The last picture I have of him is from mid-December of last year, at his 94th birthday party.
Lets end with some music. Since my family is about as Scottish as you can get without actually living in Scotland, it would be easy to end with some bagpipes. I know there is be a lone player standing on a hill overlooking the cemetery at his funeral Tuesday. However, I've have just always found Amazing Grace on pipes a little depressing.
So how about the song they used at the opening to the Memorial service this week in Tuscon. Fanfare for a Common Man. It has been a favorite of mine, in happy or sad times, since I heard it open the Olympics in LA in 1984.
Rest in peace, you will not be forgotten .......
Below is a Diary I wrote on his 94th birthday a few weeks ago. I am not usually a guy to repost what I have already written here, but thought it might work in this instance.
He lived a wonderful and full life. For those that care I want to share just a little of it with you.
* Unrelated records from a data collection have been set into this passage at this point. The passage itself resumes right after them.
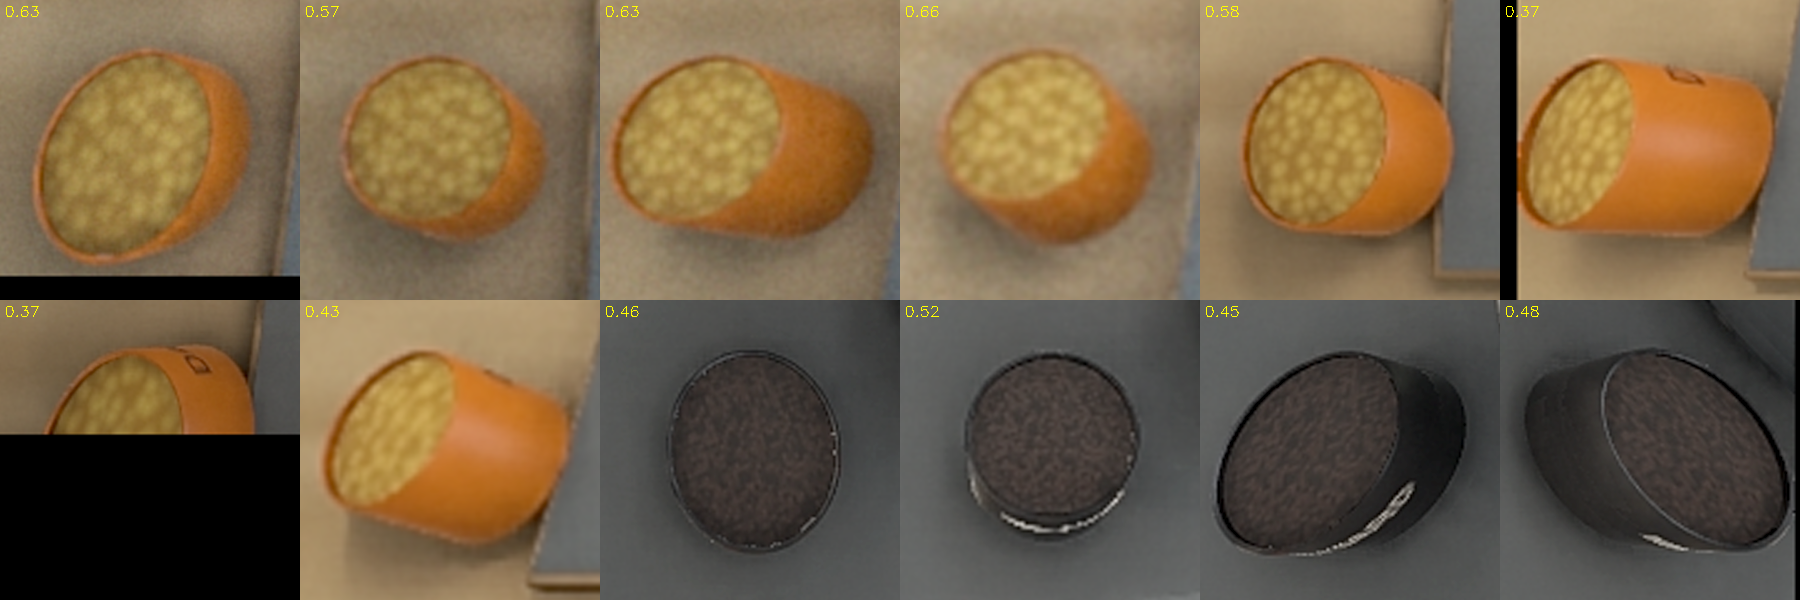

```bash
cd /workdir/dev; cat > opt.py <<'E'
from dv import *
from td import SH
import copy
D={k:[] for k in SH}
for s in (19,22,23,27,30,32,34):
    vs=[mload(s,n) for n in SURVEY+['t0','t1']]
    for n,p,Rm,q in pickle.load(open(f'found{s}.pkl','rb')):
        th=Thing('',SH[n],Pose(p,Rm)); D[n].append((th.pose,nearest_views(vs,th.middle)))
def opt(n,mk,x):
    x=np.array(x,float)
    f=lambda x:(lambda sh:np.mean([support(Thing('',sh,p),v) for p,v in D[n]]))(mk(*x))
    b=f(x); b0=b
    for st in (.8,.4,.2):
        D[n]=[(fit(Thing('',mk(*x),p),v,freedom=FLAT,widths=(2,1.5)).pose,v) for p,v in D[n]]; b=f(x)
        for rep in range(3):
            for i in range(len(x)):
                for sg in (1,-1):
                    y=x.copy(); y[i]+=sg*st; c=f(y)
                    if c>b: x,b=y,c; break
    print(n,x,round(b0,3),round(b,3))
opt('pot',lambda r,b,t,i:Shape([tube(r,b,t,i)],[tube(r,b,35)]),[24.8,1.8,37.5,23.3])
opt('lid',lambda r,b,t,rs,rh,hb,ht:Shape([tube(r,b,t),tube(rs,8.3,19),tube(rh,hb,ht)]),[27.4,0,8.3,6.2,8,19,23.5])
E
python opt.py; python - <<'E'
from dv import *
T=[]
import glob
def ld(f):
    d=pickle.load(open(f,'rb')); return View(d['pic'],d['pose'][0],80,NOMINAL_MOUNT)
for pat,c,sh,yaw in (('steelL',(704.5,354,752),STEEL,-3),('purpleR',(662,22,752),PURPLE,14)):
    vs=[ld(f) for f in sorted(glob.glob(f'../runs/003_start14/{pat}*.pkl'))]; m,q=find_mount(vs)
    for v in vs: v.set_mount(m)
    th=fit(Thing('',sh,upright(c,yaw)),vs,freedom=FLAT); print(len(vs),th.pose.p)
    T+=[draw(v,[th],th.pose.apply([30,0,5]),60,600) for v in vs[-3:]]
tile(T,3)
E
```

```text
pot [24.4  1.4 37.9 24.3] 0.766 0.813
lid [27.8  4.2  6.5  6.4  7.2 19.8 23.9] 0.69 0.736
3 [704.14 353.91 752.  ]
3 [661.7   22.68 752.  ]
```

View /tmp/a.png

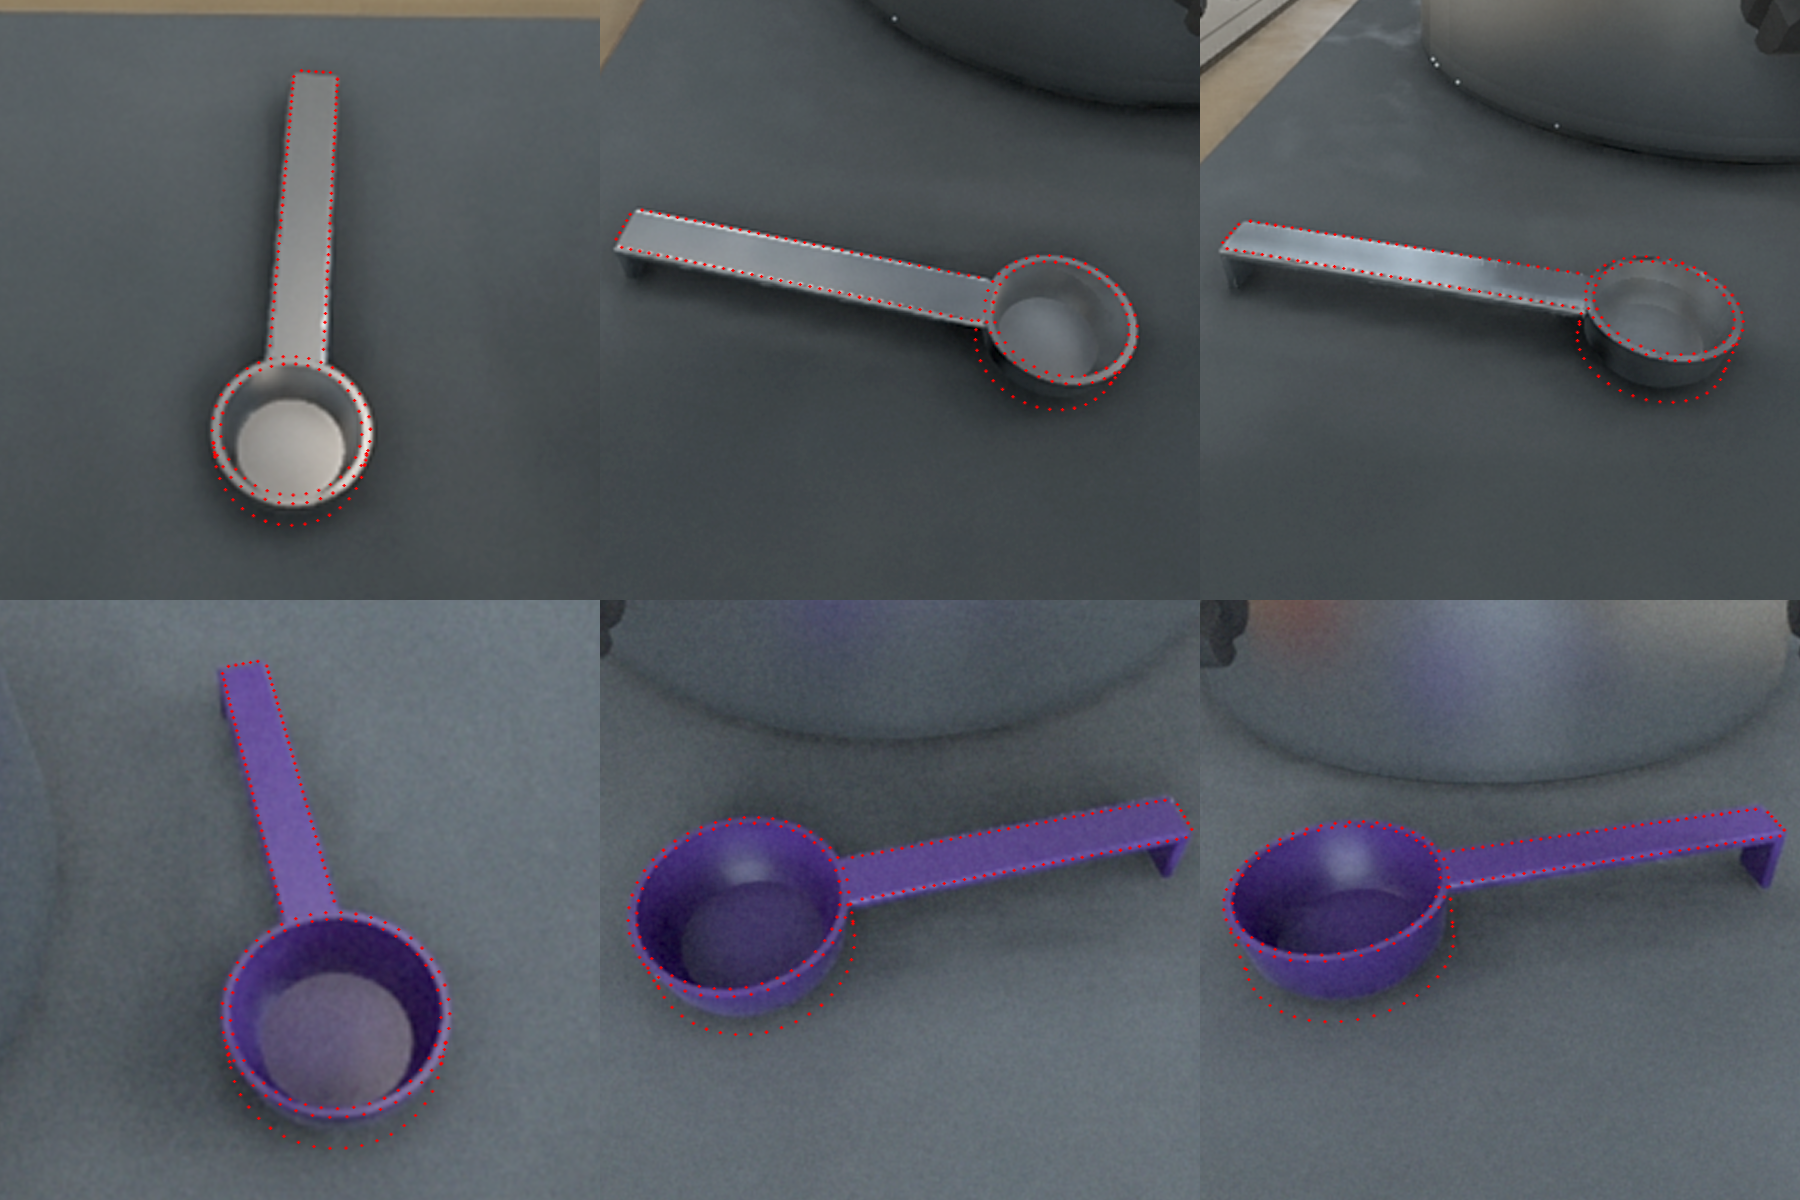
It will make me feel better to know that just one or two eyes read it and paused for a few seconds to think a positive thought for him. Peace!
I just don't know where to start to explain how cool he is. Did I mention he is 94 years young? Maybe my favorite story about him is this. As a kid, when my mother (his daughter) was pregnant with me he could often be seen placing headphones on her ever expanding belly. Mom was not a fan I hear. It would seem I needed, even as a fetus, to hear Jack Buck call Cardinals baseball games.
He explains to this very day that the thought his first grandson wouldn't be a Cardinals fan just wasn't acceptable. 41 years later, well he was very successful. Here he is with my grandmother in July of '69 celebrating my birth.
I am blessed, he is blessed with a mind as nimble as it as ever been. We talk for hours and hours about the Cardinals to this very day.
The first time he ever really left his small rural town, the town my family still lives in and has since 1860's, was to fight the Nazis.
I have no idea what he did during WWII. When asked he just says his government paid for him to "walk around Europe." When he got back home he got a job working at a Snap-on plant. Entry level. He'd work there for 35 years until he eventually ran the place. Tool and die maker. Now I don't know, I need like a 10 page PDF to hang a picture, but I hear he made the best tools known to man. He was very proud of what he did for a living.
Oh did I mention he liked to ride motorcycles really fast.
Grandmother, who he was married to for 57 years before she passed away, put a stop to that. He never went to college but put his three children through college.
In his free time he liked to play golf and build stuff. When as a kid in the 70s I wanted Star Wars stuff he made me wooden toys. I didn't appreciate it at the time but I have them all to this day and it is like the coolest stuff you've ever seen. Something that could only be made with two skilled hands and a lot of love.
Bored in retirement he built each of his nine grandchildren a grandfather clock. Chopped down the tree, planed it (is that the right word?) and went to work. Still bored when he was done he started with his oldest grandchild (that would be me) and started making us a second one. Several of his grandchildren have more then one :).
Here he is with my grandmother and all this grandchildren, Christmas day 1990.
And yes that clock on the mantel, he made that as well.
When my parents and I take him out for dinner tonight, just for a Whopper at Burger King cause that is what he wants, I'm going to hug him extra hard!